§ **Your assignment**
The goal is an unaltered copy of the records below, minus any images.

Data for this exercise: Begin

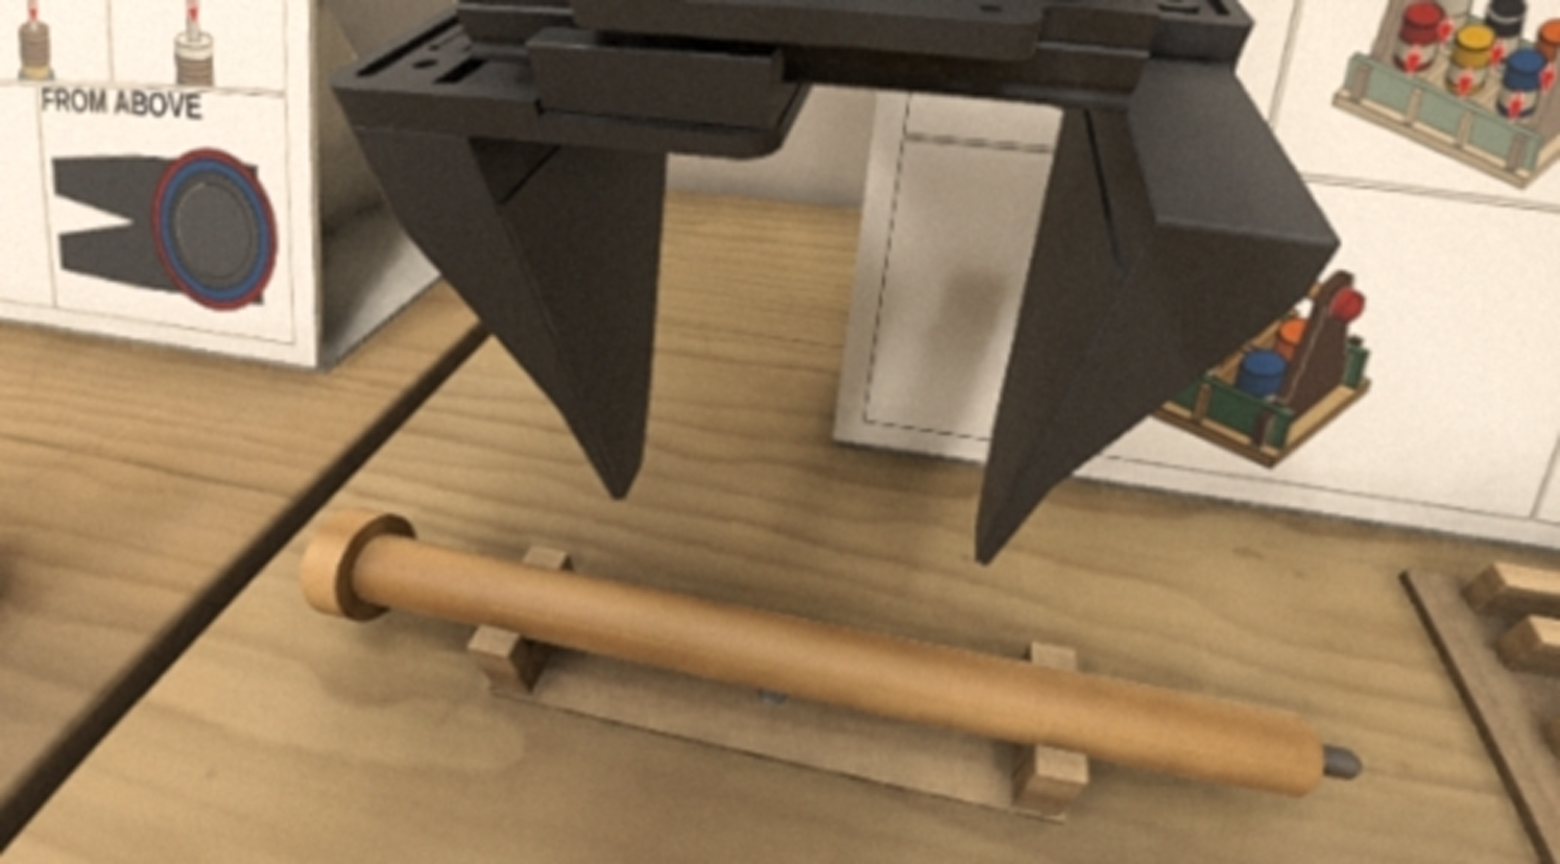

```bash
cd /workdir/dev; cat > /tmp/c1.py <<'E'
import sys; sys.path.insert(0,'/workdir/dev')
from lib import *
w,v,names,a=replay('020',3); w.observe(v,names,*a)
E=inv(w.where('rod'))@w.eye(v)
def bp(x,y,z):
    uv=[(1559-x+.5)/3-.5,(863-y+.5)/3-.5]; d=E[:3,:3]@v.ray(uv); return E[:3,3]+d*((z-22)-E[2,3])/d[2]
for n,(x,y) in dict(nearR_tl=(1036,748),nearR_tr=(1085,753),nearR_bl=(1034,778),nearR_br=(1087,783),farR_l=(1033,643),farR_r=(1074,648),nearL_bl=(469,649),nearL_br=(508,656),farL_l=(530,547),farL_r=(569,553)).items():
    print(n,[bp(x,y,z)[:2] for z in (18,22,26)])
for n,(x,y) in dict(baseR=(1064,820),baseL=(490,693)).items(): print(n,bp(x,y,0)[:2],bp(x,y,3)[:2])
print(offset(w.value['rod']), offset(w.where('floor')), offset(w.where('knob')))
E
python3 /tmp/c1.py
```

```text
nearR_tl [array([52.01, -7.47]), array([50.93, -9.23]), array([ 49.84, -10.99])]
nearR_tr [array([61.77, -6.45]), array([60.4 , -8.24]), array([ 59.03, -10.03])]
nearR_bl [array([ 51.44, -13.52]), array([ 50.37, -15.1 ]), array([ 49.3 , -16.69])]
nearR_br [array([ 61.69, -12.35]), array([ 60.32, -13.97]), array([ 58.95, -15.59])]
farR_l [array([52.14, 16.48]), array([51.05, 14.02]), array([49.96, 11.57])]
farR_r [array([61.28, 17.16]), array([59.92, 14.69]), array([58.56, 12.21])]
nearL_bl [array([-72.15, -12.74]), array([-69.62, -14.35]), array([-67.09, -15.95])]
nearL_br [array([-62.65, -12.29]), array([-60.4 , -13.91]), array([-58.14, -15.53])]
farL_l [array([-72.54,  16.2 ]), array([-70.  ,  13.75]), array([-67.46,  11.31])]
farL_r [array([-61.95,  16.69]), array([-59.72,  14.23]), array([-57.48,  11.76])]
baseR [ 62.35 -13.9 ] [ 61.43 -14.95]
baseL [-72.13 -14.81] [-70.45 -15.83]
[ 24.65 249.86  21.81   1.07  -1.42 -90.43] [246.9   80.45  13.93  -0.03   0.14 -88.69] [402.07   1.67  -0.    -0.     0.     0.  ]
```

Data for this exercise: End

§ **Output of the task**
```bash
cd /workdir/dev; cat > /tmp/c1.py <<'E'
import sys; sys.path.insert(0,'/workdir/dev')
from lib import *
w,v,names,a=replay('020',3); w.observe(v,names,*a)
E=inv(w.where('rod'))@w.eye(v)
def bp(x,y,z):
    uv=[(1559-x+.5)/3-.5,(863-y+.5)/3-.5]; d=E[:3,:3]@v.ray(uv); return E[:3,3]+d*((z-22)-E[2,3])/d[2]
for n,(x,y) in dict(nearR_tl=(1036,748),nearR_tr=(1085,753),nearR_bl=(1034,778),nearR_br=(1087,783),farR_l=(1033,643),farR_r=(1074,648),nearL_bl=(469,649),nearL_br=(508,656),farL_l=(530,547),farL_r=(569,553)).items():
    print(n,[bp(x,y,z)[:2] for z in (18,22,26)])
for n,(x,y) in dict(baseR=(1064,820),baseL=(490,693)).items(): print(n,bp(x,y,0)[:2],bp(x,y,3)[:2])
print(offset(w.value['rod']), offset(w.where('floor')), offset(w.where('knob')))
E
python3 /tmp/c1.py
```

```text
nearR_tl [array([52.01, -7.47]), array([50.93, -9.23]), array([ 49.84, -10.99])]
nearR_tr [array([61.77, -6.45]), array([60.4 , -8.24]), array([ 59.03, -10.03])]
nearR_bl [array([ 51.44, -13.52]), array([ 50.37, -15.1 ]), array([ 49.3 , -16.69])]
nearR_br [array([ 61.69, -12.35]), array([ 60.32, -13.97]), array([ 58.95, -15.59])]
farR_l [array([52.14, 16.48]), array([51.05, 14.02]), array([49.96, 11.57])]
farR_r [array([61.28, 17.16]), array([59.92, 14.69]), array([58.56, 12.21])]
nearL_bl [array([-72.15, -12.74]), array([-69.62, -14.35]), array([-67.09, -15.95])]
nearL_br [array([-62.65, -12.29]), array([-60.4 , -13.91]), array([-58.14, -15.53])]
farL_l [array([-72.54,  16.2 ]), array([-70.  ,  13.75]), array([-67.46,  11.31])]
farL_r [array([-61.95,  16.69]), array([-59.72,  14.23]), array([-57.48,  11.76])]
baseR [ 62.35 -13.9 ] [ 61.43 -14.95]
baseL [-72.13 -14.81] [-70.45 -15.83]
[ 24.65 249.86  21.81   1.07  -1.42 -90.43] [246.9   80.45  13.93  -0.03   0.14 -88.69] [402.07   1.67  -0.    -0.     0.     0.  ]
```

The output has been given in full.